24
В конце января мы с Вадимом гуляли по городу. Я остановилась напротив витрины с манекенами.
– Нравится? – спросил Вадим, улыбаясь. – Хотите шубу?
– Шубу? – поразилась я. – Нет, не хочу! Что: стыдно ходить со мной рядом?
– Первый раз вижу женщину, которая не хочет шубу… А шапку хотите? Меховую?
– Меховую шапку? – со сомнением повторила я.
– Ну да. Лисью, например…
Я повернулась к нему, не сразу осознав. А потом вознегодовала, конечно, в шутку, но вполне искренне:
– Лисью?! Ах, ты, бандит! Я тебе сейчас покажу лисью шапку!
Я отскочила на несколько шагов и запустила в него снежком. Он ответил тем же. Я подбежала и попыталась повалить его в снег, подставив подножку. Но здоровый тридцатилетний мужик – это вам не старшеклассник! Вадим увернулся, сам же поймал меня, сжав мои запястья.
– А ну, пусти, убийца животных!
Он приблизил меня к себе.
– А и точно, лиса, – прогудел он, ухмыляясь. – Как я раньше не вкурил? Мелкая, зубастая, глазёнки блестят. Пушистая…
Я ахнула. Сами собой мои глаза наполнились слезами.
Как это у него выговорилось? Кто ему эти слова сказал? Да никто, просто бывают случайности. Случайно скрипач берёт ноту, одну из тысячи возможных, и стеклянный стакан рассыпается.
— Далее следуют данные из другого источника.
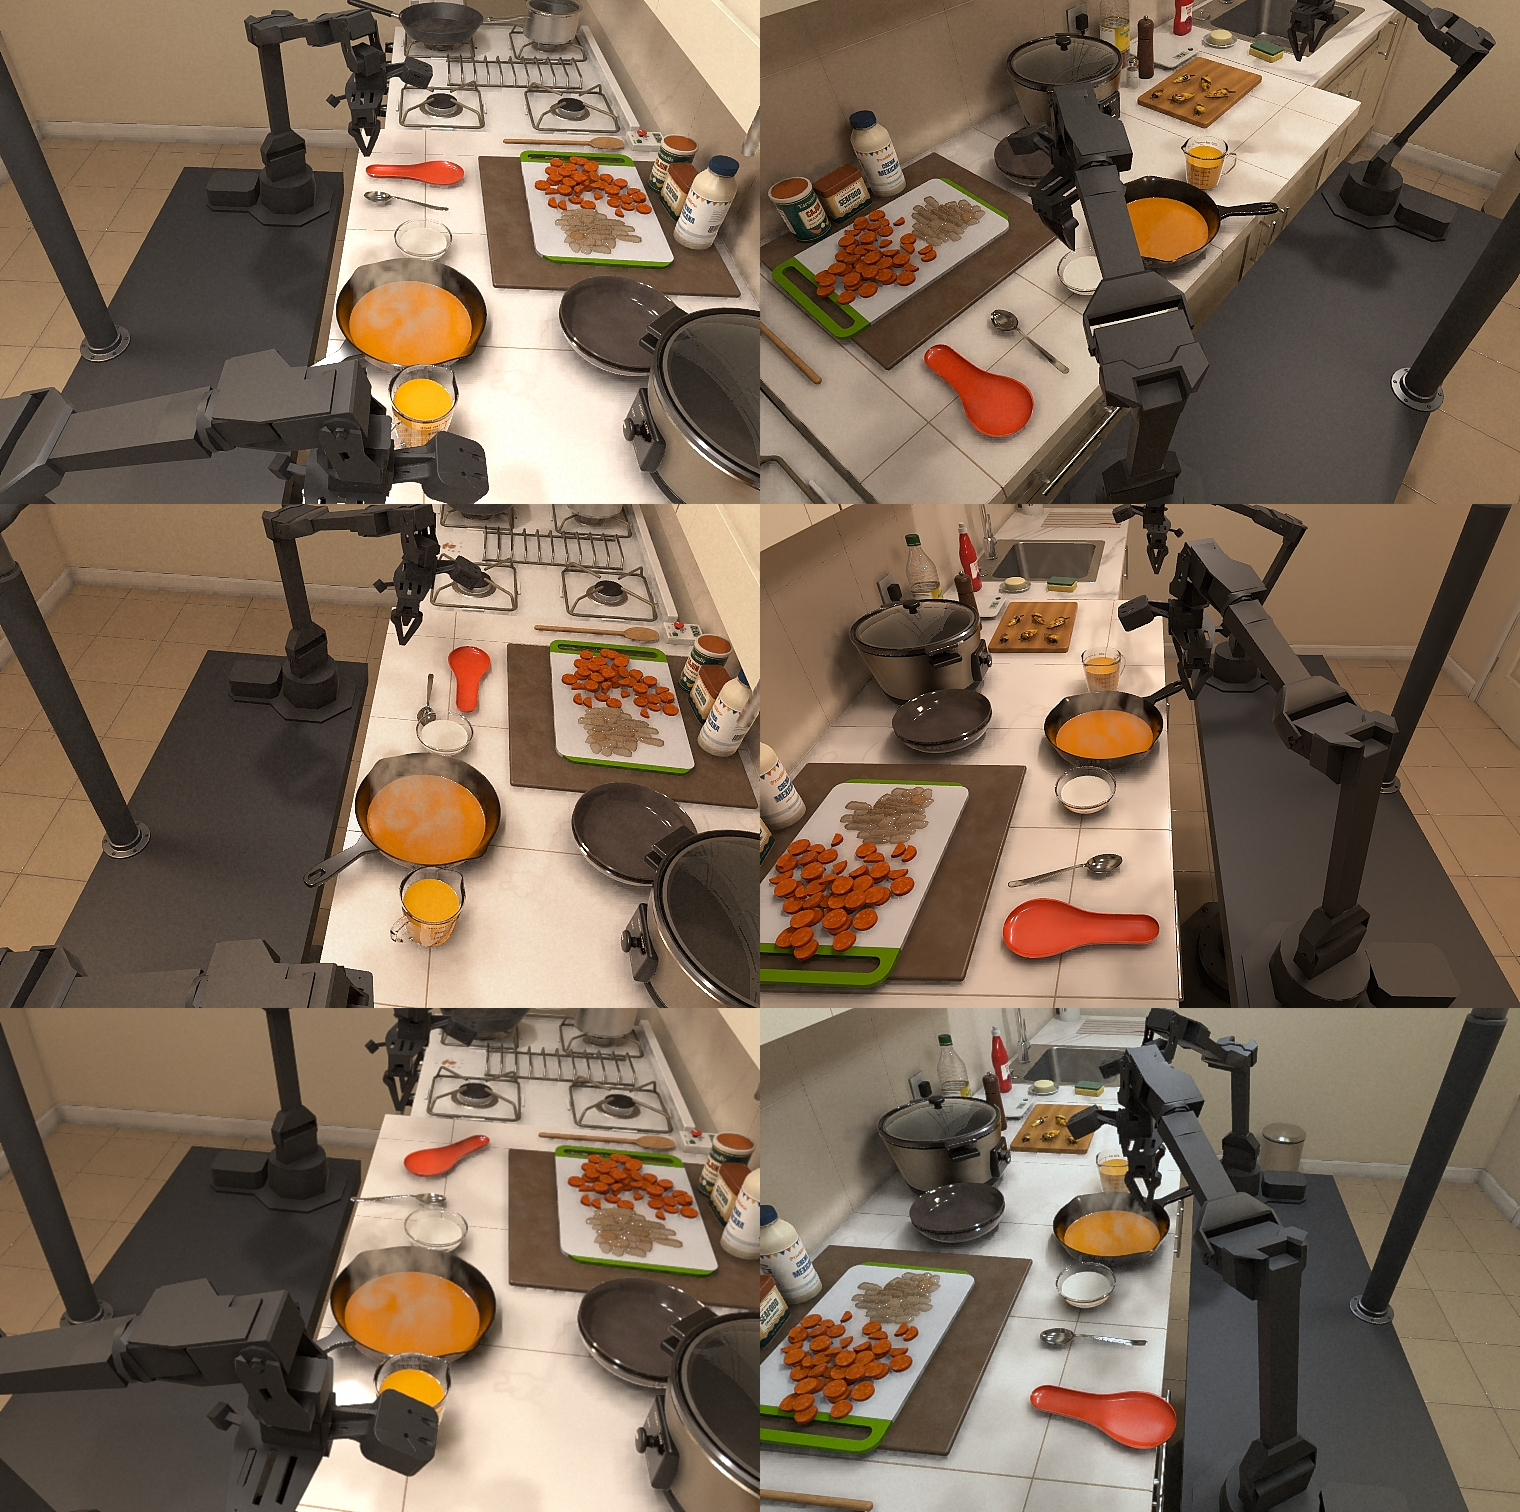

– Пусти, пусти, – повторила я шёпотом. Он тут же выпустил меня. Я не могла справиться с рыданиями. – Тима! Тима, Тимочка! Всё, всё, я сейчас успокоюсь… Господи!
Целую минуту я не могла успокоиться. Наконец, промакнула глаза платком, быстро шепнула:
– Пойдём, уже люди смотрят.
Некоторое время мы шли молча.
– Ты его до сих пор не забыла? – глухо спросил Вадим.
– Не забыла? – удивилась я. – Конечно, не забыла… Я вообще не понимаю, как можно забыть.
– А сколько лет прошло?
Всё тот же глухой голос.
– Восемь с половиной… Я тебе больше скажу. Если бы он сейчас стал передо мной – этого не будет, но если бы, – если бы стал и спросил: ты моя? Он наверняка изменился за эти восемь лет – узнала бы я его? Но я ответила бы: твоя, Тимочка. Как ты мог сомневаться? Я умею быть верной, Вадим!
Вадим промолчал. Я подняла на него глаза.
– Зачем вы мне это говорите? – спросил он холодно.
– Почему «вы»? – оробела я: мы ведь только что перешли на «ты».
– Так…
Мы вернулись домой молча.
– Чёрт побери, Вадим, надо объясниться! – воскликнула я в лифте. Он кивнул.
Мы, не сговариваясь, прошли на кухню.
– Глупо, глупо ревновать к мёртвым, Вадим! – приступила я первая к объяснению. – Глупо и нехорошо! Я это уже говорила… Они далеко, они ничего не требуют от нас, они в нашу жизнь никогда не вмешаются! Единственное, что мы можем для них сделать – это помнить. Забыть – это неблагодарность. Нельзя быть неблагодарной!
Снова мы замолчали. Вадим выдохнул, наконец, попытался состроить кисленькую улыбку.
– Сам понимаю, что глупо, не дурак. Это не ревность. Просто стало на секунду завидно. У меня… Лиза, у меня так много было баб! – неожиданно крикнул он в голос. – И хоть бы одна сука помнила после, хотя бы месяц!! Меня так никто не любил…
– Правда, много? – спросила я, чувствуя на языке горький вкус этого вопроса. – Ну, вы мужчина видный. А вы не рассказывали…
Он усмехнулся.
– Ревновать к мёртвым глупо, значит, а ухаживать за девушкой и говорить ей о бывших – не глупо?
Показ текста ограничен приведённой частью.